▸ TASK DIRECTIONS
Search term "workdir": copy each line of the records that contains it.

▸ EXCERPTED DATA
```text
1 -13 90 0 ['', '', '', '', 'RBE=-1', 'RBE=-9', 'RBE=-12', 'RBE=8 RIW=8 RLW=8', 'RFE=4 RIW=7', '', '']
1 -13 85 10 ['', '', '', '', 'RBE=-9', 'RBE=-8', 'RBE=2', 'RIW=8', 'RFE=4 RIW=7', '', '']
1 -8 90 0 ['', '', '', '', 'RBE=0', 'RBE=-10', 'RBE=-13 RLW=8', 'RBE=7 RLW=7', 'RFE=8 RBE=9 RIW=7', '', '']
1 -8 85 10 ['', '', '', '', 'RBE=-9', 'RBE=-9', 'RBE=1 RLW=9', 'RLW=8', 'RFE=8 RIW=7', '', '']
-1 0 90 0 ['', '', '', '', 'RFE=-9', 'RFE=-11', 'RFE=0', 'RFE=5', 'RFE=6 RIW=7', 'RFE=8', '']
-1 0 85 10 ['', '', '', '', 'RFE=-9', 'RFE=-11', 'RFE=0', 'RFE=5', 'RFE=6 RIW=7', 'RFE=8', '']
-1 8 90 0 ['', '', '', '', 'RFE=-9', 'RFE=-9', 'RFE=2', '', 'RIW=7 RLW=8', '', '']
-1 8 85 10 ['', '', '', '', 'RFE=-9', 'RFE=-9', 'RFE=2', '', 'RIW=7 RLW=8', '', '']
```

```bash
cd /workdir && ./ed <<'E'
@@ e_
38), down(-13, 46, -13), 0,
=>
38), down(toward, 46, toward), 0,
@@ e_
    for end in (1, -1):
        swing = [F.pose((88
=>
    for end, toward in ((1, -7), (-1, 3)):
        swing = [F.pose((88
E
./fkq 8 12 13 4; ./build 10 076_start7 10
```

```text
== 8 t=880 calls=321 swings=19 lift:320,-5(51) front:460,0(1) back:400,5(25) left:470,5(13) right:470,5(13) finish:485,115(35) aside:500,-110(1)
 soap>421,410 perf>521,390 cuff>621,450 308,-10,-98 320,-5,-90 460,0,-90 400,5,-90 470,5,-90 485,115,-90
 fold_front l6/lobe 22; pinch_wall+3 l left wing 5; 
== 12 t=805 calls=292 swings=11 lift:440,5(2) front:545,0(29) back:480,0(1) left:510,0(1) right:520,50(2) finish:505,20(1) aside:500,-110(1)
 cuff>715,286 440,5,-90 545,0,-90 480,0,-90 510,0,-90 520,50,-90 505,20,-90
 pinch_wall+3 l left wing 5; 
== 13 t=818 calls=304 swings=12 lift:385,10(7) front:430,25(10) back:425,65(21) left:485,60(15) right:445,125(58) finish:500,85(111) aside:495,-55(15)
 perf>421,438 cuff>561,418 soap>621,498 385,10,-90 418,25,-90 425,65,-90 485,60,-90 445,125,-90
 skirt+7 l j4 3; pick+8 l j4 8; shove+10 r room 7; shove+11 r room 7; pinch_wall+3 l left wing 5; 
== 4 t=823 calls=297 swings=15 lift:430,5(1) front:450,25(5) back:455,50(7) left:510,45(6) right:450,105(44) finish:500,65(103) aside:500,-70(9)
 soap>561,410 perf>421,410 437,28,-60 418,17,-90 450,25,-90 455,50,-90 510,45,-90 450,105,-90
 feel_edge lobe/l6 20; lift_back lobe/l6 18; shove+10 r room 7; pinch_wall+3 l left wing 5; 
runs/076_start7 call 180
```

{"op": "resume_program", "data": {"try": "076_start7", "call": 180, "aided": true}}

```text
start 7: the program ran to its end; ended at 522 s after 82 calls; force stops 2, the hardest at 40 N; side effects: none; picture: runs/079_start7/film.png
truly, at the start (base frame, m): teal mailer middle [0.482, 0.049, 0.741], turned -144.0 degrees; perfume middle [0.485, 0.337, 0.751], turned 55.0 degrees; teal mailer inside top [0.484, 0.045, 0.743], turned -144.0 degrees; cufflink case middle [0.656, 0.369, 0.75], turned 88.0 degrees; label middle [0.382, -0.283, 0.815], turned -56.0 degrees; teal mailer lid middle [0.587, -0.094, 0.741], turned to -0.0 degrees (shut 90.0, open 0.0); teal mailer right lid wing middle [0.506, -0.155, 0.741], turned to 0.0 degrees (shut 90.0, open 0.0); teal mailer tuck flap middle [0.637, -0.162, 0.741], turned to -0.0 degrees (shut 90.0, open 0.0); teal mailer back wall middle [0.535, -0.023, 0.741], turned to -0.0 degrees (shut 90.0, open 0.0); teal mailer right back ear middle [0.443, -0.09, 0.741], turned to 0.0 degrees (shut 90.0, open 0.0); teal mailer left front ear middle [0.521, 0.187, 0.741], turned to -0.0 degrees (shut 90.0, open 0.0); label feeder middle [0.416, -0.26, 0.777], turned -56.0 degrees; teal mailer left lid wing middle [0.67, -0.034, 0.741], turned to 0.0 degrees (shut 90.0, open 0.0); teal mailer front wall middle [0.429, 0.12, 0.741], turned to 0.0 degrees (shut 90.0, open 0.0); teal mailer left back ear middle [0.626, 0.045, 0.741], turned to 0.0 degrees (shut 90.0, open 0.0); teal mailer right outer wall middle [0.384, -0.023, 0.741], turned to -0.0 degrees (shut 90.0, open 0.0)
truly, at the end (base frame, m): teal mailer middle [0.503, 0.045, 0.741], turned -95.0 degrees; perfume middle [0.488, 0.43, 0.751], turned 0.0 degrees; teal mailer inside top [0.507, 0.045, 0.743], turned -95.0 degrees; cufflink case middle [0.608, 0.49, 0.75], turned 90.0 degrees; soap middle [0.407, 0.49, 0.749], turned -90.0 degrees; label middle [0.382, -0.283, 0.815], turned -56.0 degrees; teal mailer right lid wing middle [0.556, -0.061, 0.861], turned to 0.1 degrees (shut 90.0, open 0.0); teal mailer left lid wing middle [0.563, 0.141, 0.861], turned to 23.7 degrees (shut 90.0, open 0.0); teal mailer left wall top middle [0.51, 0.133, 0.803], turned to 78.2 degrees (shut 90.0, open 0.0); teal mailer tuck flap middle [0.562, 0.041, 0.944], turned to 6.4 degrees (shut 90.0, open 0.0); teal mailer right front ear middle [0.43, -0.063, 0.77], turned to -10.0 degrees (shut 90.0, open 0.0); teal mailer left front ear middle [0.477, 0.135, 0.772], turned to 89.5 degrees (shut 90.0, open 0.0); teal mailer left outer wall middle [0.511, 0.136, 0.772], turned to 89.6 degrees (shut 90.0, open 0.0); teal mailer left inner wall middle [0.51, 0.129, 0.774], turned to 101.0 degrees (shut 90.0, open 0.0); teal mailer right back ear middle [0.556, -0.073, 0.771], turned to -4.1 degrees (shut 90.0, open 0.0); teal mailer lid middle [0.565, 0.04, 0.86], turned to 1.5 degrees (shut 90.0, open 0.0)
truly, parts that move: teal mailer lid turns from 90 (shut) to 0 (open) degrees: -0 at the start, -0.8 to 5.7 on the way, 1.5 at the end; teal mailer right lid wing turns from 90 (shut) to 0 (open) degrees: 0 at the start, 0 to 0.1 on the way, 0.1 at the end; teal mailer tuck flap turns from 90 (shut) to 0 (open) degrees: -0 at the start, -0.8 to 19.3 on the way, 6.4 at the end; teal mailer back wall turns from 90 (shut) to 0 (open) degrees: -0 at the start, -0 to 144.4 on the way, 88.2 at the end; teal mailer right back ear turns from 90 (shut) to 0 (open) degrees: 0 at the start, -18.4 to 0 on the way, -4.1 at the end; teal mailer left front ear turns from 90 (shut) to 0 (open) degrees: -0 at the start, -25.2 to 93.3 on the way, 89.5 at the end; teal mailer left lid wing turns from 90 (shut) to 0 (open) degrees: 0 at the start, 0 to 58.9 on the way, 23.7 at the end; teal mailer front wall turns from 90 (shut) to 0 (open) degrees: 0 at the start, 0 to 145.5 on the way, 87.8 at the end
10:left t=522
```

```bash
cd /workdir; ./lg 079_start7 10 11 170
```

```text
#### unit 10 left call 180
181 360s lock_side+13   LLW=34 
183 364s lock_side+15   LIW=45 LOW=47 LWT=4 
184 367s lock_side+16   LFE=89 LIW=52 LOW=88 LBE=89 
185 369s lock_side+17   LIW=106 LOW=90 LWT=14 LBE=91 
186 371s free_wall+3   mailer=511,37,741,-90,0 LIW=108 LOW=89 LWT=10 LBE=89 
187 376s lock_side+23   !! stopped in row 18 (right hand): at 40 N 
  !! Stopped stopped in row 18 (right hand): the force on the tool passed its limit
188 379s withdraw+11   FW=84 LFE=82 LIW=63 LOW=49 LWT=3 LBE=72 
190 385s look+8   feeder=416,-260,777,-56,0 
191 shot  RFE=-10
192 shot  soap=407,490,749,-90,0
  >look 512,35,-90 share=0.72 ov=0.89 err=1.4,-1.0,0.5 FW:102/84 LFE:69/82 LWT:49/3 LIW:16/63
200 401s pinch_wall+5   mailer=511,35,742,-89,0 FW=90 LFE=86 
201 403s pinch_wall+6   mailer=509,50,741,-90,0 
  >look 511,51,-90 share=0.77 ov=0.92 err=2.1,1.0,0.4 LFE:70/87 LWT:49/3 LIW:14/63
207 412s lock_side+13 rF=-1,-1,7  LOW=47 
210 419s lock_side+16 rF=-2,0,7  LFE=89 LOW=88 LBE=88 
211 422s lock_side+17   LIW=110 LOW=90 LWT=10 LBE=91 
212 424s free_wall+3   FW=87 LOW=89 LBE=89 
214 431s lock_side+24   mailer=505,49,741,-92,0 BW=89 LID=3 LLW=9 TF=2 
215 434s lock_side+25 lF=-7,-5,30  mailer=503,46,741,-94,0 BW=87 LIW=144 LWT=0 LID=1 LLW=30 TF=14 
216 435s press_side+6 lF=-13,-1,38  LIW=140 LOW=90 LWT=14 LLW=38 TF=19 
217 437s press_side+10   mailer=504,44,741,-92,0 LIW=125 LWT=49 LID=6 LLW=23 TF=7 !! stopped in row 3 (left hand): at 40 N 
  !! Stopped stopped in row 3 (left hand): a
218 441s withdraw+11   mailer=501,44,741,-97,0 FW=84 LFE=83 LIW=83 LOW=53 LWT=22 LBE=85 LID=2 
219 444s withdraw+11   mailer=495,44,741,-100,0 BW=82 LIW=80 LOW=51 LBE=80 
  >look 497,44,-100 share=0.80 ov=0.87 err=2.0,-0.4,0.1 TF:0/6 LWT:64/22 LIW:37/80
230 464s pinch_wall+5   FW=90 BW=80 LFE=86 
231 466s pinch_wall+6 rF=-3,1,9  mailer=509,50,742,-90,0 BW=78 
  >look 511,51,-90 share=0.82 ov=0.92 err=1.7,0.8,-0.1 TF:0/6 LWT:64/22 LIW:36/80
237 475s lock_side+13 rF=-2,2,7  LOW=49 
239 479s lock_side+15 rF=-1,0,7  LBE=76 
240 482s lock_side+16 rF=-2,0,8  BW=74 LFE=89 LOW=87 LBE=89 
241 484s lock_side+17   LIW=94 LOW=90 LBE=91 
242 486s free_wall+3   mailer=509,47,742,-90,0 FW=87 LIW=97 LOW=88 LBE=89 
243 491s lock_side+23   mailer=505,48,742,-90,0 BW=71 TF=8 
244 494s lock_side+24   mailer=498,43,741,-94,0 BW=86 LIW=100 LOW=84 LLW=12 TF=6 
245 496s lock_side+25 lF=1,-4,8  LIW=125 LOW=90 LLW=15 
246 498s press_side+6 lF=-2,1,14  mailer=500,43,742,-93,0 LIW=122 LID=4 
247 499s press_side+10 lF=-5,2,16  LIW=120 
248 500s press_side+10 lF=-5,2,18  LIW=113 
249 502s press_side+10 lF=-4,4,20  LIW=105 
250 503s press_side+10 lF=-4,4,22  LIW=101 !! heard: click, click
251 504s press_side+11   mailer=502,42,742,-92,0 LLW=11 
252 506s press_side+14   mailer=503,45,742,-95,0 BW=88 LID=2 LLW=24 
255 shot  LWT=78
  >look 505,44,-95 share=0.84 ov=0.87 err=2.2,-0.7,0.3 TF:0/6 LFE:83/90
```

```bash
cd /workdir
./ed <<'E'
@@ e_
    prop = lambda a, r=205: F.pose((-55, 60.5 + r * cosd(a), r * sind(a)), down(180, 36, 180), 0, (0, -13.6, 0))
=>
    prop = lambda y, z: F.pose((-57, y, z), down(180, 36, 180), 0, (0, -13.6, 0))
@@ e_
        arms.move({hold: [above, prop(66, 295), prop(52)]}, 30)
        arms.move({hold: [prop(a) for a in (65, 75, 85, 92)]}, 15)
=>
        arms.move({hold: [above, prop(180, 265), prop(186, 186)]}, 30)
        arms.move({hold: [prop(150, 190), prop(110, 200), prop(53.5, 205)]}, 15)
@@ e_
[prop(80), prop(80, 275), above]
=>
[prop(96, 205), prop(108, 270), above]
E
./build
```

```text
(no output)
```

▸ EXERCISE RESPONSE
cd /workdir && ./ed <<'E'
cd /workdir; ./lg 079_start7 10 11 170
cd /workdir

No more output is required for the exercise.